Presenting a project report to your boss or contractor in engineering

(10 min).

  1. Generate list of summary points from The PHG or have them ready to go over on an OH.:
  2. *cite author and title of text

    *indicate the main ideas of the text

    *use direct quotes of key words, phrases, or sentences

    *include author tags

    *avoid summarizing specific examples or data

    *report the main ideas as objectively as possible

    (5 min.)

  3. Summary of main points from the Soto essay (20 min.)

Note: Soto might be a little confusing to them in terms of finding a "main point." Here are some ideas for you to keep in mind. The essay says a lot about the psychology of identification with tv and other media images, and the ways in which tv images are viewed as normative and ideal. Most people balk at the idea that tv images have any effect on their lives, and the discussion questions will try to get them past that. Have them keep in mind, though, if you find yourself bogged down in a "it's-just-tv!" discussion, that these images work on us unconsciously and cumulatively. In other words, very rarely does anyone watch a show like Ally McBeal and decide "I want to be an attorney and wear really short skirts like Ally!" But studies have shown that women unconsciously take in images of the ideal body type from TV, and Calista Flockhart has been accused of being a terrible role model for young girls. Also, young kids might get an idealized version of what a workplace is like from shows like this (it's all one big happy family!). Remind them how many versions of Jennifer Aniston's haircut they saw on the streets when Friends first got popular. In this light, Soto talks about what it is like to NOT see yourself or your family or friends represented on TV, and the message this sends.

Important things to get from the Soto essay:

Popular culture defines wealth (or at least middle class life) and whiteness as normative and a source of happiness (Para.1, Father Knows Best Reruns versus Little John's homelife in paras 11 &12)

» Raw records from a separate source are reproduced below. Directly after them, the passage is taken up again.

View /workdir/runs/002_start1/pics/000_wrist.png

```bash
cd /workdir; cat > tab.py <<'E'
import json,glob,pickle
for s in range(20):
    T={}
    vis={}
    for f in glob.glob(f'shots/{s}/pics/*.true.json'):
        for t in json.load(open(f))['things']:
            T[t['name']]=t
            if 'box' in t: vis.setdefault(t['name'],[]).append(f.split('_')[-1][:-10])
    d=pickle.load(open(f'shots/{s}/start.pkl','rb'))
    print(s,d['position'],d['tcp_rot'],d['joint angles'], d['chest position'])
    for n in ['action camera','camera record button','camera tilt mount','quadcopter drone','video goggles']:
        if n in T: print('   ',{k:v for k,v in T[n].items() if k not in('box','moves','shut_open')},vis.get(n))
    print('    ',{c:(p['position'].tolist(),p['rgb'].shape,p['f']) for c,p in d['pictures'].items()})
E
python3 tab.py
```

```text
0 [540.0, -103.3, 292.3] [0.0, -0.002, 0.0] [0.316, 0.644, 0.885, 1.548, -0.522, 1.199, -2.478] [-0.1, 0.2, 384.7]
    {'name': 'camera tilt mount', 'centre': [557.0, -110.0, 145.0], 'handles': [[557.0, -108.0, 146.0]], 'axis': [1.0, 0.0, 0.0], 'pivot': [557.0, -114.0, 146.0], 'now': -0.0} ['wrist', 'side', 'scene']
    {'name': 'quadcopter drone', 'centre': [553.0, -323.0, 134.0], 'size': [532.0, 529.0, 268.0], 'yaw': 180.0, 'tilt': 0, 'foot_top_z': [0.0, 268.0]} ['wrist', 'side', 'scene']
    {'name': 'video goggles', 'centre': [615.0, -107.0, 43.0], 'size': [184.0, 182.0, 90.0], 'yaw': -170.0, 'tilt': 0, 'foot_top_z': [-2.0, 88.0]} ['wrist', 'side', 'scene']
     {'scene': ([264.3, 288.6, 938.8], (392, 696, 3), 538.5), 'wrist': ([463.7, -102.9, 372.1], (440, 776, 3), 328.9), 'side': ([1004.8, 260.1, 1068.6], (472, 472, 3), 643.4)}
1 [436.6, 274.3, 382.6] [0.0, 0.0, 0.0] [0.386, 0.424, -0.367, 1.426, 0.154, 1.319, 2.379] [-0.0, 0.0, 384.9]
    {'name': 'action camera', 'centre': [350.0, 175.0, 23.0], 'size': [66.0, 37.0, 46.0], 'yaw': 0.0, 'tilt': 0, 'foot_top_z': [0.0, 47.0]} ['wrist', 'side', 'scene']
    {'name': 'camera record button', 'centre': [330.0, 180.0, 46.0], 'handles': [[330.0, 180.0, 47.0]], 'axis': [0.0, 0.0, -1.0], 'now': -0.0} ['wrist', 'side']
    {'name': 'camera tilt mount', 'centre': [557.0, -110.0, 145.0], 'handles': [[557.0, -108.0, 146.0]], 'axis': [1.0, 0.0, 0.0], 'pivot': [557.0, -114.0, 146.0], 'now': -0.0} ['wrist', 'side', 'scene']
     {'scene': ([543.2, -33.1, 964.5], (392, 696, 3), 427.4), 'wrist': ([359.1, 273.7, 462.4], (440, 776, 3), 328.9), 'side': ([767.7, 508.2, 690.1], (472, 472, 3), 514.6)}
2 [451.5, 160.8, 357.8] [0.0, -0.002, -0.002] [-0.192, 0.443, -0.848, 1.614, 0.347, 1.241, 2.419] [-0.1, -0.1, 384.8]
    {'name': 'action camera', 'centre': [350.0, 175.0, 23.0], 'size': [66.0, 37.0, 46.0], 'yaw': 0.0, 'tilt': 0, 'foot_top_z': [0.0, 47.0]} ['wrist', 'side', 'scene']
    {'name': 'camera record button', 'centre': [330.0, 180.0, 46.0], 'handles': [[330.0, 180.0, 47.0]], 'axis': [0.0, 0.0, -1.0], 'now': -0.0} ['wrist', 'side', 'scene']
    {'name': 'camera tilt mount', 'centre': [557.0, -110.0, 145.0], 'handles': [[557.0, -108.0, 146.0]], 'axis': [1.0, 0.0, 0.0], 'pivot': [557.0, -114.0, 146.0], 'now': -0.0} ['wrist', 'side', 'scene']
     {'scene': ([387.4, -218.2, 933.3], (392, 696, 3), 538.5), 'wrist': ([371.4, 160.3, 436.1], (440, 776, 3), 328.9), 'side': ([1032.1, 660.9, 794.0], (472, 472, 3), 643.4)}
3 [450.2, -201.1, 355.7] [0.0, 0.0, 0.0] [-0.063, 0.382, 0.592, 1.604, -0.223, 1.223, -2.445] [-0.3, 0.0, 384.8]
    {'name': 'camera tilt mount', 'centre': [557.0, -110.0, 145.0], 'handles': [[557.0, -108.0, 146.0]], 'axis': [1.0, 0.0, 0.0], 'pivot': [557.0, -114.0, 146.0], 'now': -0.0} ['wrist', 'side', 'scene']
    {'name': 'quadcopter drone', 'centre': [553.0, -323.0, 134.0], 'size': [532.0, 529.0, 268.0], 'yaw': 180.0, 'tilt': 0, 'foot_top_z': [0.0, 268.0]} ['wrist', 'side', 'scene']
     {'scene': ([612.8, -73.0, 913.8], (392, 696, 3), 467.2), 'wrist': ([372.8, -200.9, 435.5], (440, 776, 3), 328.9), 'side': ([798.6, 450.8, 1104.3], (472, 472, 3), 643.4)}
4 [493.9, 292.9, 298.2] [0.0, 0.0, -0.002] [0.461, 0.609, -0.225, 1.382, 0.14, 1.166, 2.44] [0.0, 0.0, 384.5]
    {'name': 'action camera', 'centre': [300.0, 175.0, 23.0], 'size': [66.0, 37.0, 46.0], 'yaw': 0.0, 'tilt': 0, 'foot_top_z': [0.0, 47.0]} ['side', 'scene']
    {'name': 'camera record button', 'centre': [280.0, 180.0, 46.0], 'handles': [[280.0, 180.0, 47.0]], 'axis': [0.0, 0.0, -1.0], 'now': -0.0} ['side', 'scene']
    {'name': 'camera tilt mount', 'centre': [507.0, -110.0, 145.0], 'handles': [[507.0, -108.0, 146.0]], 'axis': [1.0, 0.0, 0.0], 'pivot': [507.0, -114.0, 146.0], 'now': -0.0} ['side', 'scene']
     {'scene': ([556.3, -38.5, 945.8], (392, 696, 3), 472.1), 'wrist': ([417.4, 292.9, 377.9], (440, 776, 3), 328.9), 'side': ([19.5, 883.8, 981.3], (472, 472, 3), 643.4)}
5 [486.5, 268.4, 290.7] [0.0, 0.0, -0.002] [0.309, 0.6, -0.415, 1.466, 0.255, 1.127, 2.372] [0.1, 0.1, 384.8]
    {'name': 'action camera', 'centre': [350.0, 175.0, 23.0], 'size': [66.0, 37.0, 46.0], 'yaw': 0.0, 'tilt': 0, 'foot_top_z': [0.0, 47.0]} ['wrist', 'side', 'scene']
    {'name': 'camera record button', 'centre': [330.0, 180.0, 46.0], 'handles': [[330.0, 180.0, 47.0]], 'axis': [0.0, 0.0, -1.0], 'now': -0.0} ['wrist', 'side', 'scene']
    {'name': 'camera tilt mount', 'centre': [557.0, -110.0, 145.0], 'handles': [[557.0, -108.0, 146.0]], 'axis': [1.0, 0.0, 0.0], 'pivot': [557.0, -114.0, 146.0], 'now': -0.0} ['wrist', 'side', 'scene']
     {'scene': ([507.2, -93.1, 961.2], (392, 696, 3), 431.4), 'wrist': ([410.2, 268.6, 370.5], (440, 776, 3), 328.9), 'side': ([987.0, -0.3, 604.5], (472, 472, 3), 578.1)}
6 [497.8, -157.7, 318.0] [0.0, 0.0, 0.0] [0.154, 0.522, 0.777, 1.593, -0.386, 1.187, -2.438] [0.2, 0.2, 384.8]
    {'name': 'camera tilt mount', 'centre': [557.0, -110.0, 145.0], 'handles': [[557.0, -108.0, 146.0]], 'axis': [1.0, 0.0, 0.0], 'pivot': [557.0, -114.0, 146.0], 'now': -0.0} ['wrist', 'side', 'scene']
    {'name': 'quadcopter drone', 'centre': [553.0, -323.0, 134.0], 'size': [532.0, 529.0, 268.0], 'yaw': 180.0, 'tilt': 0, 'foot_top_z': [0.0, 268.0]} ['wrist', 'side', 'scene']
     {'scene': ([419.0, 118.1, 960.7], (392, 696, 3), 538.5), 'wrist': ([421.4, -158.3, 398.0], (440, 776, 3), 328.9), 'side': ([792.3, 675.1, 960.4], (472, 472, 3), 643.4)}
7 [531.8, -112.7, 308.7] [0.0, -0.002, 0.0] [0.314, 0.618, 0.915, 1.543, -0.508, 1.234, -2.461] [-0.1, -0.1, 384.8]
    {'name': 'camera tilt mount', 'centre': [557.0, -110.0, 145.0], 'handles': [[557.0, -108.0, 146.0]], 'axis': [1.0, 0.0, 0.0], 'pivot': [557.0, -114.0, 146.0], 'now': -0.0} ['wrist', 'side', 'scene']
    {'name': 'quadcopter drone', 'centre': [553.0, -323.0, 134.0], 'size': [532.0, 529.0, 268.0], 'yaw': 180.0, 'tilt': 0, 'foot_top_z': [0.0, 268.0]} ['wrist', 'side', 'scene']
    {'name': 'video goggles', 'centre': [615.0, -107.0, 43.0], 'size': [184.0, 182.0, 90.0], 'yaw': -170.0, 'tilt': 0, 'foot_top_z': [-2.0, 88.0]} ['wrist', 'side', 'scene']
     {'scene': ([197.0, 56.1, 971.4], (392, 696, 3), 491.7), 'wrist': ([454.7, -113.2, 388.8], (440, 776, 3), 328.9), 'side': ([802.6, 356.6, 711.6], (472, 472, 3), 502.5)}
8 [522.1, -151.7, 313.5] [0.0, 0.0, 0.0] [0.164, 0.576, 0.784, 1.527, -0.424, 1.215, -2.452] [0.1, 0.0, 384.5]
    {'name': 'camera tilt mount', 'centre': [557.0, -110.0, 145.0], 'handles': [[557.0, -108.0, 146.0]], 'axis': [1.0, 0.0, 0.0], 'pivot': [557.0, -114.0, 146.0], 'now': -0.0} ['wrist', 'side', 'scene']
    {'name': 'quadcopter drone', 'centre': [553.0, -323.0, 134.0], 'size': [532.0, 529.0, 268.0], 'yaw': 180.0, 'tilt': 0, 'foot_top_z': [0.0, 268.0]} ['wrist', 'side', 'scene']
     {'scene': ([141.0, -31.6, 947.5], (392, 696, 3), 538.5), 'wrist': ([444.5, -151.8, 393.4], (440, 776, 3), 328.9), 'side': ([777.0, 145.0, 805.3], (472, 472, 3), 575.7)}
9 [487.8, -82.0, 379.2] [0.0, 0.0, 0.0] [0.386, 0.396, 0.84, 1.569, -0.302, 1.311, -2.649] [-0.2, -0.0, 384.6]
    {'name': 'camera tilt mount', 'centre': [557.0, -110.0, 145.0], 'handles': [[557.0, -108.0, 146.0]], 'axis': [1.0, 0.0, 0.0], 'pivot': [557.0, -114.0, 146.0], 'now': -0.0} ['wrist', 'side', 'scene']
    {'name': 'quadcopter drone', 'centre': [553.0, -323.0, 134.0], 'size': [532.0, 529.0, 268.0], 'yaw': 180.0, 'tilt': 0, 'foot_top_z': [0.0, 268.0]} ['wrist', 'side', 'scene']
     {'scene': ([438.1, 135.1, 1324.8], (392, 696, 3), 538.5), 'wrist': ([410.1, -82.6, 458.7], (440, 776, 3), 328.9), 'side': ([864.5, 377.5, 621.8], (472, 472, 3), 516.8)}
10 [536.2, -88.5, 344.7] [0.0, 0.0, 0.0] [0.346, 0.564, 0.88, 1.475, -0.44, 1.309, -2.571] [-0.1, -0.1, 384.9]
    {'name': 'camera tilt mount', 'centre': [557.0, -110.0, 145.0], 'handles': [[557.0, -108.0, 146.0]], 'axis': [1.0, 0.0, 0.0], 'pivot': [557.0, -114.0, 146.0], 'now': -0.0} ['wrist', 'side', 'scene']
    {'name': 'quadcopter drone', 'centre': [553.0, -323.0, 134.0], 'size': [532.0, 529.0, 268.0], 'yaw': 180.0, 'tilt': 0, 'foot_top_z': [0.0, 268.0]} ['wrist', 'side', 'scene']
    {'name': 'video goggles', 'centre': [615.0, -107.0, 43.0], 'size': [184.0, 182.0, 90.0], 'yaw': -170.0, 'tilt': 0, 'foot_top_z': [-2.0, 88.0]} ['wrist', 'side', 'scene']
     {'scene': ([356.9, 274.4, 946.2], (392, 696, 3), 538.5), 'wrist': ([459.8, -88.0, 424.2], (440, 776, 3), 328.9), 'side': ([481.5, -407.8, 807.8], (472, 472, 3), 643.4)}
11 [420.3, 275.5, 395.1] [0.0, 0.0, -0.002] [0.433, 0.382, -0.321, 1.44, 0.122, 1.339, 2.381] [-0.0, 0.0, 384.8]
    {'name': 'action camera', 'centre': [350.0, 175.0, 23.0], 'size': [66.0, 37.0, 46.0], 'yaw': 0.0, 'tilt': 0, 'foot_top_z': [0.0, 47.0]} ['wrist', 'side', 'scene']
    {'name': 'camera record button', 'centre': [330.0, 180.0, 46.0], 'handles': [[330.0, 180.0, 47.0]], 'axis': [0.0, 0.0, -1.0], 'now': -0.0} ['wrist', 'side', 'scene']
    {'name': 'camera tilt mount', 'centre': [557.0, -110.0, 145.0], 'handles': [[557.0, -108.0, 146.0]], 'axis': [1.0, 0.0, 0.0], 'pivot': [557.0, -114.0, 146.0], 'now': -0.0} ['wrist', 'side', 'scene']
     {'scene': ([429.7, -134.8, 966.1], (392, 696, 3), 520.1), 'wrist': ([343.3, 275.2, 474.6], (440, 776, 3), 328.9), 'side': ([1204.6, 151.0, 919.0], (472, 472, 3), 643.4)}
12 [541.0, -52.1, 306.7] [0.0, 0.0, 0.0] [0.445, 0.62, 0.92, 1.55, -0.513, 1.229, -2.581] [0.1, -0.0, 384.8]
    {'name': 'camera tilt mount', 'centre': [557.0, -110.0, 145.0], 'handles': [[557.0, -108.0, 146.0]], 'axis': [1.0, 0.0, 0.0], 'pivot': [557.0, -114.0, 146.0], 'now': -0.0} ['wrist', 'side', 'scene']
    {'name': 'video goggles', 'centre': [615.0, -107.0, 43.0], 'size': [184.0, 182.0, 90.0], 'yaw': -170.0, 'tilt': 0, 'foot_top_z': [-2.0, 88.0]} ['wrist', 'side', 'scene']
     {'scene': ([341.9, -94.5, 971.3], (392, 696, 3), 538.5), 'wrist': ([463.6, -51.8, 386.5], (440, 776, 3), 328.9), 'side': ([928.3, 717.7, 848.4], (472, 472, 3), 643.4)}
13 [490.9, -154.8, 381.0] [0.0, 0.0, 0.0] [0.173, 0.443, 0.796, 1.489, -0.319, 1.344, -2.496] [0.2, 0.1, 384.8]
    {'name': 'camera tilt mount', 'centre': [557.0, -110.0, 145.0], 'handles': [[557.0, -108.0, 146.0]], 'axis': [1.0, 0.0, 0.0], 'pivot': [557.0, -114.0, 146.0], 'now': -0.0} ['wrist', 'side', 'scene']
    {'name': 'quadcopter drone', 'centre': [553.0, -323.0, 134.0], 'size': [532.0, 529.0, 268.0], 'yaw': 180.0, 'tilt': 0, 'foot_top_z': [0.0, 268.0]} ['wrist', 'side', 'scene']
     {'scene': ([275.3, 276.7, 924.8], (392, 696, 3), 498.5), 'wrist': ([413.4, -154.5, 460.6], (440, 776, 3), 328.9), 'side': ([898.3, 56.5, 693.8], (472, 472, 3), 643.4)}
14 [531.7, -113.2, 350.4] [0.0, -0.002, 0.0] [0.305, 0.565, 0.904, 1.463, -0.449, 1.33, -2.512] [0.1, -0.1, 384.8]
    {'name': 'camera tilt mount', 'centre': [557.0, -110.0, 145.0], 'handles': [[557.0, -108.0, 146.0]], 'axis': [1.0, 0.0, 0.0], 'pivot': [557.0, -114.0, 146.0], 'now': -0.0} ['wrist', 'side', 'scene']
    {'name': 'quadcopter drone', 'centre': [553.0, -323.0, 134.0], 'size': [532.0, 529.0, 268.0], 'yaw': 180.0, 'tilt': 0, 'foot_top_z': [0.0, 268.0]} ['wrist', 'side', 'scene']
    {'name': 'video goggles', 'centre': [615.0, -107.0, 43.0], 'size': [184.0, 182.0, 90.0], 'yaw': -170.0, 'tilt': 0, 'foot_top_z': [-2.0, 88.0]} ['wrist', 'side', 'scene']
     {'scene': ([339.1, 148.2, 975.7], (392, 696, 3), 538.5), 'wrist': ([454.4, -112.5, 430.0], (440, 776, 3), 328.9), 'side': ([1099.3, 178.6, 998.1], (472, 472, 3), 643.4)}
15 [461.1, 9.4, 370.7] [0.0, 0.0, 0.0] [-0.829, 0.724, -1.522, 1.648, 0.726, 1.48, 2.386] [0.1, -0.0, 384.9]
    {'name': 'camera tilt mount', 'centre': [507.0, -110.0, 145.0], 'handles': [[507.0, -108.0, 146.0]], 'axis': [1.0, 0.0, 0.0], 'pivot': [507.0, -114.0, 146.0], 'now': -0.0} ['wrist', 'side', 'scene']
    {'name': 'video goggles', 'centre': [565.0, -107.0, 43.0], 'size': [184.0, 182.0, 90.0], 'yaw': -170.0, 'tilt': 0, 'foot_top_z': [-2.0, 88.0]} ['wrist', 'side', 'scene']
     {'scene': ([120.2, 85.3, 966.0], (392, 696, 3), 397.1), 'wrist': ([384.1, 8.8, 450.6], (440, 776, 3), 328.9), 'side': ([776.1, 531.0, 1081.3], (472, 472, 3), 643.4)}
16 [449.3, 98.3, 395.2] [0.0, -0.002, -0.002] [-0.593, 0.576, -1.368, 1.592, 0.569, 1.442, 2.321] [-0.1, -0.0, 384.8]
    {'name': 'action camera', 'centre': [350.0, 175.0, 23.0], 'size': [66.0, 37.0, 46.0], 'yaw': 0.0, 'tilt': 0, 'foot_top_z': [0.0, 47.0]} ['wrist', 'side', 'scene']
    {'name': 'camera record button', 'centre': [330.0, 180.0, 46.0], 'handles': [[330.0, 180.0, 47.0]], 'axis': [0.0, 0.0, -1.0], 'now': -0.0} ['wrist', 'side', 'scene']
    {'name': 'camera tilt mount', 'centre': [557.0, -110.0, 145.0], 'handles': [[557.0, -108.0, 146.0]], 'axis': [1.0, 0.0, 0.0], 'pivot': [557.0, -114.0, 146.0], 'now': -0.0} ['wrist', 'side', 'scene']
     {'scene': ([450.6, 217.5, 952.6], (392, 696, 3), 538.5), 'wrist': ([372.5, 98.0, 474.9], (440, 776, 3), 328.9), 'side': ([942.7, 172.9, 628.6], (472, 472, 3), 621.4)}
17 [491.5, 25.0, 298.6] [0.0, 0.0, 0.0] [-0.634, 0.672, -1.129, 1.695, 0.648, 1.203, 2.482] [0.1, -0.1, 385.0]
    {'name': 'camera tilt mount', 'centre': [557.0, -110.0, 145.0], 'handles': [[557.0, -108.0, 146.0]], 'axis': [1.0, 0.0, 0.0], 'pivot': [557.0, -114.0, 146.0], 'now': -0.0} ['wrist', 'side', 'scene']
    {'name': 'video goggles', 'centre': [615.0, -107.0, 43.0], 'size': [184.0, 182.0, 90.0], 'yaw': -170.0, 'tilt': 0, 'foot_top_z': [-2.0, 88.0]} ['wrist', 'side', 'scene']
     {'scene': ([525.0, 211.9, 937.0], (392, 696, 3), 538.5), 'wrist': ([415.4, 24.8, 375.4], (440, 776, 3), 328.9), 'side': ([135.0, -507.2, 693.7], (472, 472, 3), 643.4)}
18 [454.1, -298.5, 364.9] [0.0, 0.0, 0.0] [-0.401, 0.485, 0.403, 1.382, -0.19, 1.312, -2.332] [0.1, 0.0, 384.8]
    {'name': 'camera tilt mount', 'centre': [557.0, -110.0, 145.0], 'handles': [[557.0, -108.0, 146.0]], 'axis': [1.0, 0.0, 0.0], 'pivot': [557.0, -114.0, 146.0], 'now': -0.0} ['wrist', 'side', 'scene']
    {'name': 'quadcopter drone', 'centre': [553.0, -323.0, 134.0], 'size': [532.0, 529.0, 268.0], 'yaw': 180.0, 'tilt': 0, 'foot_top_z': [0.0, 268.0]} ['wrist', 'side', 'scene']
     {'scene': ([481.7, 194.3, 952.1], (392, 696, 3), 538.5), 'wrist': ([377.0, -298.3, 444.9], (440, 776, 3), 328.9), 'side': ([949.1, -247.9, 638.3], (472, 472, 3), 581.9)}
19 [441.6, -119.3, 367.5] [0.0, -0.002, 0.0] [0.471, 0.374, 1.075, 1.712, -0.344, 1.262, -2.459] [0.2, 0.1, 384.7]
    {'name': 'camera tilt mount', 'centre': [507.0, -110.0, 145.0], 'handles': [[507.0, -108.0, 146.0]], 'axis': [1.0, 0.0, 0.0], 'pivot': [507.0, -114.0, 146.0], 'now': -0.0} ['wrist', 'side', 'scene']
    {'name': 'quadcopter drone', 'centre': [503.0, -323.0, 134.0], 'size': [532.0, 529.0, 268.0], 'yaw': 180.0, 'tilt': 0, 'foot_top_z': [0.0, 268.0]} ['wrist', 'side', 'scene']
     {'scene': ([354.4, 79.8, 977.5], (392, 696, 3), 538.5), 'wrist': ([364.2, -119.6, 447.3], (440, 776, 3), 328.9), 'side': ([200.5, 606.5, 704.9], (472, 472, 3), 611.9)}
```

Class position determines identity and future: see passage where Gary is in class with "`the stupids'' and the fact that he can't make money working for other poor people (para. 6)

Making his dime (in the last paragraph) will not bring him the tv life he aspires to

See notes on p.21 of the grey-edged pages in teacher's copy of RA for more suggestions.

Discussion questions:

Connecting these two ideas/answers: tv images are unreal for everyone (even if they are not from a family's like Soto's they have probably encountered an unrealistic goal on TV, like being unemplyed and having a funky, well-decorate loft in Manhattan like Monica and Rachel on Friends).

Now, ask what must go in a summary of Soto and put on board or OH. (See above points).

  1. WTL: Given the results of this class discussion, rewrite your summary on the reverse side of your homework. 10 min.)
  2. Collect WTL and homework, though you may want to give them the opportunity to redo it (but this means they will have two summaries due Wed.)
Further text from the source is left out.